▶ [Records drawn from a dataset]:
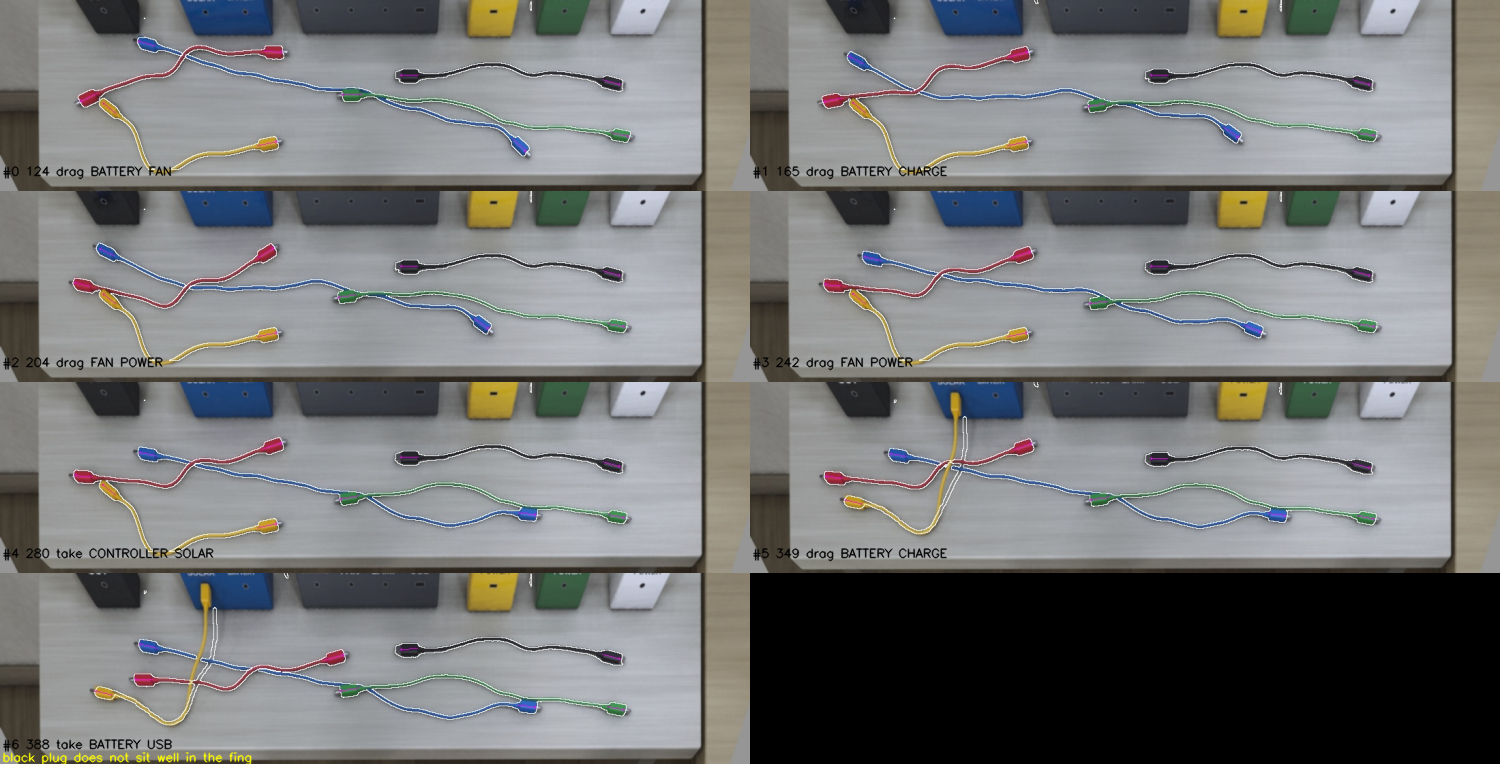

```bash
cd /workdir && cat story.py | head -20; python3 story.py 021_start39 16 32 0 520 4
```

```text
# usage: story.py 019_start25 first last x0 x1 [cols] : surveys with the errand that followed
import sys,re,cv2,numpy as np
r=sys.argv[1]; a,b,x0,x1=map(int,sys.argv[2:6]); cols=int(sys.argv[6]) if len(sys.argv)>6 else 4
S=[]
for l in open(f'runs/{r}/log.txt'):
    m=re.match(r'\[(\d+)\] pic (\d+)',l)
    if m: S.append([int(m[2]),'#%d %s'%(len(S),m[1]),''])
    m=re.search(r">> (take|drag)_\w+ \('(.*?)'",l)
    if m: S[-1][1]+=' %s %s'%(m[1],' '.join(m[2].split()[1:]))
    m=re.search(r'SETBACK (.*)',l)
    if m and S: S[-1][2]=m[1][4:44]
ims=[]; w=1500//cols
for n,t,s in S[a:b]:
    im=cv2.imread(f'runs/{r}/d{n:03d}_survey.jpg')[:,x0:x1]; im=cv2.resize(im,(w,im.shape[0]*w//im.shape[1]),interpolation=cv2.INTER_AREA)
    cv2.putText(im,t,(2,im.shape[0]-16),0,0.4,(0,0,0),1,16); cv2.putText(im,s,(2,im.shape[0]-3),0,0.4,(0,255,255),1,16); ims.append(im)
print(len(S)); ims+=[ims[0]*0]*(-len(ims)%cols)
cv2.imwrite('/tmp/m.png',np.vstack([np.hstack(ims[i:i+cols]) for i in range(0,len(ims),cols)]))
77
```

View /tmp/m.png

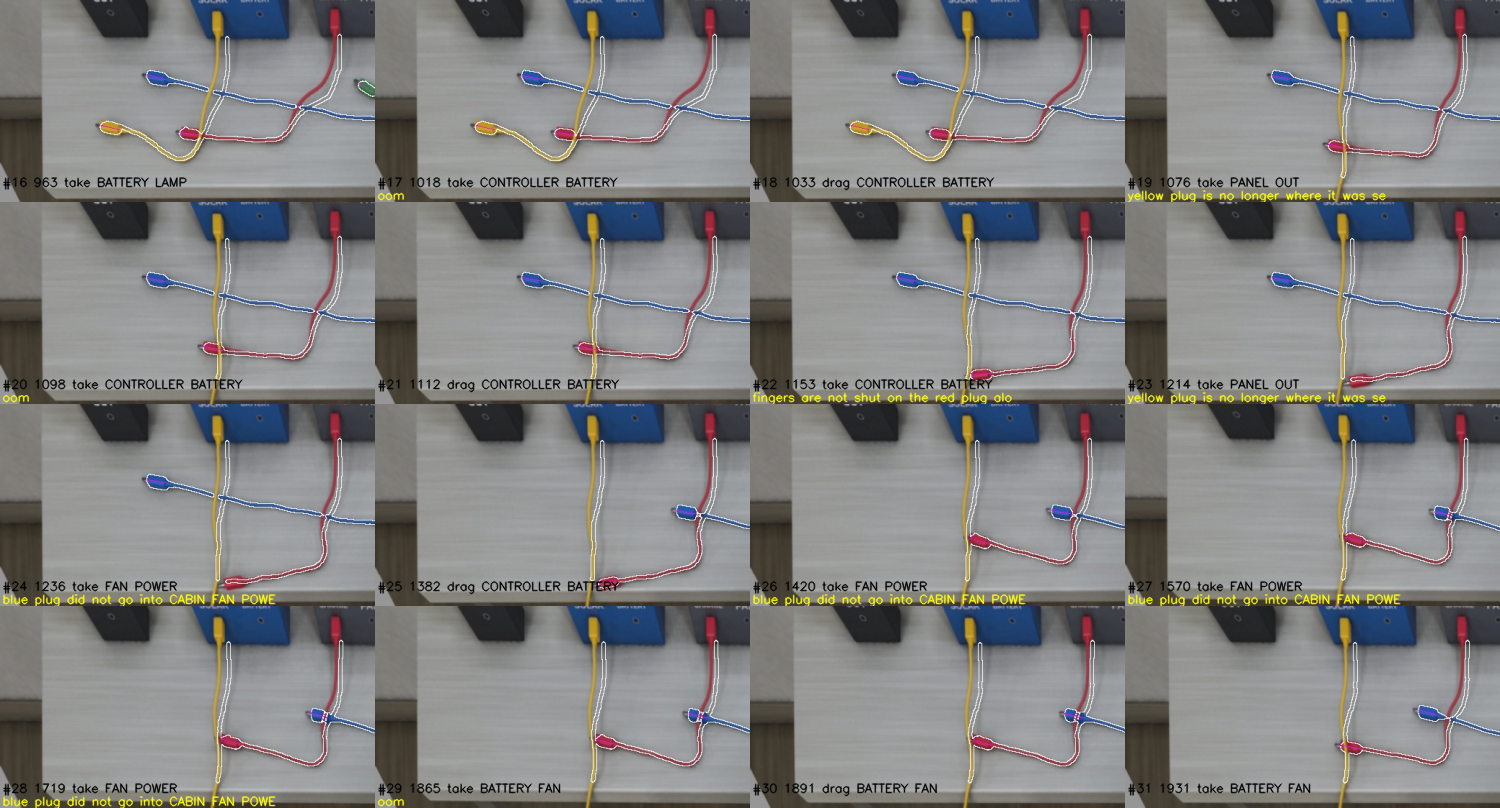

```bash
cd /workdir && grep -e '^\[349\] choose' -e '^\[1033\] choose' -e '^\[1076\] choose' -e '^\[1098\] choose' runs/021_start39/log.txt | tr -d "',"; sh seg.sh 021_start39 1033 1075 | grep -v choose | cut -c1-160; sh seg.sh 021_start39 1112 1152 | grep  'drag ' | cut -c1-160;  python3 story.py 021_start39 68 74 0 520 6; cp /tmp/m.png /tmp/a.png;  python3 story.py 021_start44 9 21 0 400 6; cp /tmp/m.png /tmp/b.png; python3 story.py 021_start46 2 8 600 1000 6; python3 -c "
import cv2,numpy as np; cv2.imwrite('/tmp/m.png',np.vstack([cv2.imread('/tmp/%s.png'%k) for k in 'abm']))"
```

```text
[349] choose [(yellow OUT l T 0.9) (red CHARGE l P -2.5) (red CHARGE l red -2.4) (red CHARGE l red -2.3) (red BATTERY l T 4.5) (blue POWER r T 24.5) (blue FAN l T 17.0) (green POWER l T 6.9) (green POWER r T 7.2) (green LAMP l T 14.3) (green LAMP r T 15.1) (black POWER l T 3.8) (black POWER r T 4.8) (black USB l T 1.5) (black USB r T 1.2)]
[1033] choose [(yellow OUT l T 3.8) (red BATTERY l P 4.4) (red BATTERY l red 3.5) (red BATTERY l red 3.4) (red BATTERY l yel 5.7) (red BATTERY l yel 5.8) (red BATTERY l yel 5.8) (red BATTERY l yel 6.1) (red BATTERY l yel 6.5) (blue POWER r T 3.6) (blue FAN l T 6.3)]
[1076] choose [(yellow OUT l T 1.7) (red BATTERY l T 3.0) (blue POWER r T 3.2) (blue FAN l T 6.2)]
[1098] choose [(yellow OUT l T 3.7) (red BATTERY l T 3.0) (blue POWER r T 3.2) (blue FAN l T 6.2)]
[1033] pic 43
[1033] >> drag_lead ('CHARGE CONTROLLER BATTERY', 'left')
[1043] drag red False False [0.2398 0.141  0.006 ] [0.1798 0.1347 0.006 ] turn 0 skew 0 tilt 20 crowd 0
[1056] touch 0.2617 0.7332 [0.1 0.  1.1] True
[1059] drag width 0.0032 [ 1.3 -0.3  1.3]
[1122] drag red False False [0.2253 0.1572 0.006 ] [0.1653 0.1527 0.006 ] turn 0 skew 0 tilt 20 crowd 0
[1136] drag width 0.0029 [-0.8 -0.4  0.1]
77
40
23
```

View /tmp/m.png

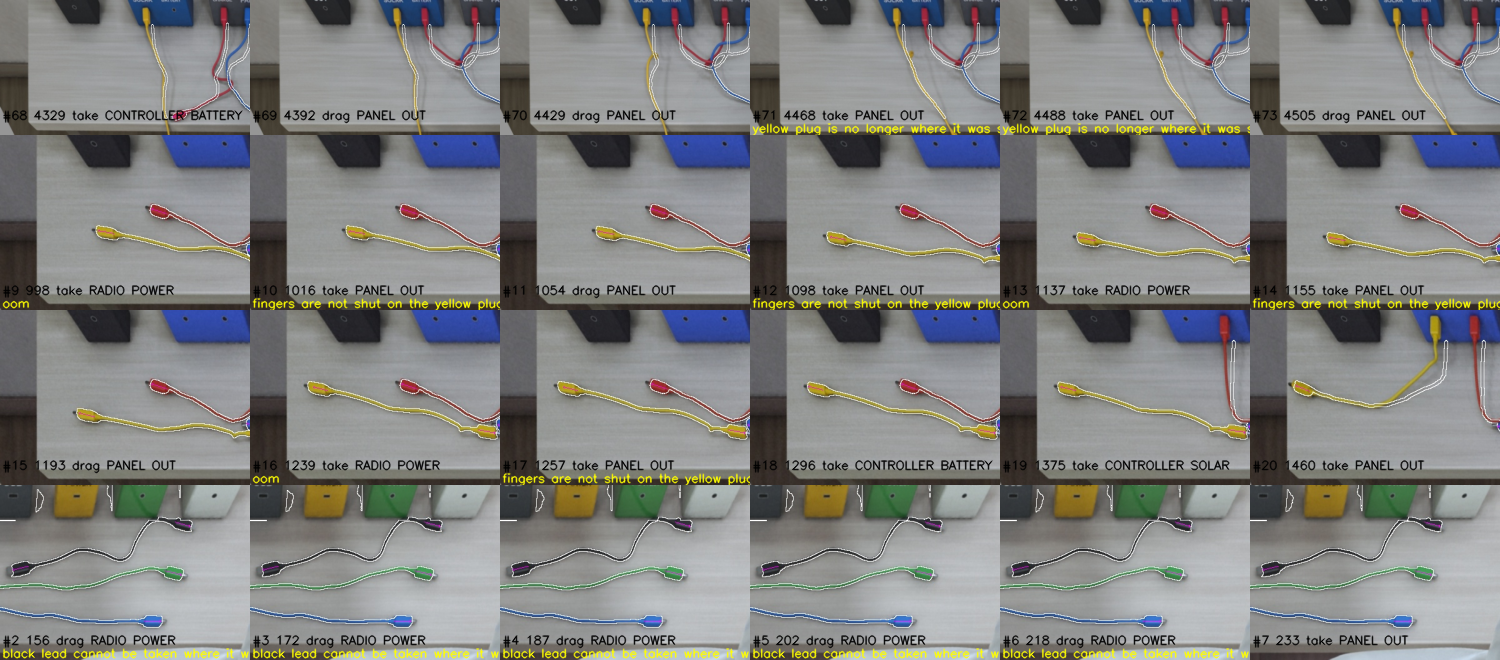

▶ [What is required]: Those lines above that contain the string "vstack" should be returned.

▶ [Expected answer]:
cv2.imwrite('/tmp/m.png',np.vstack([np.hstack(ims[i:i+cols]) for i in range(0,len(ims),cols)]))
import cv2,numpy as np; cv2.imwrite('/tmp/m.png',np.vstack([cv2.imread('/tmp/%s.png'%k) for k in 'abm']))"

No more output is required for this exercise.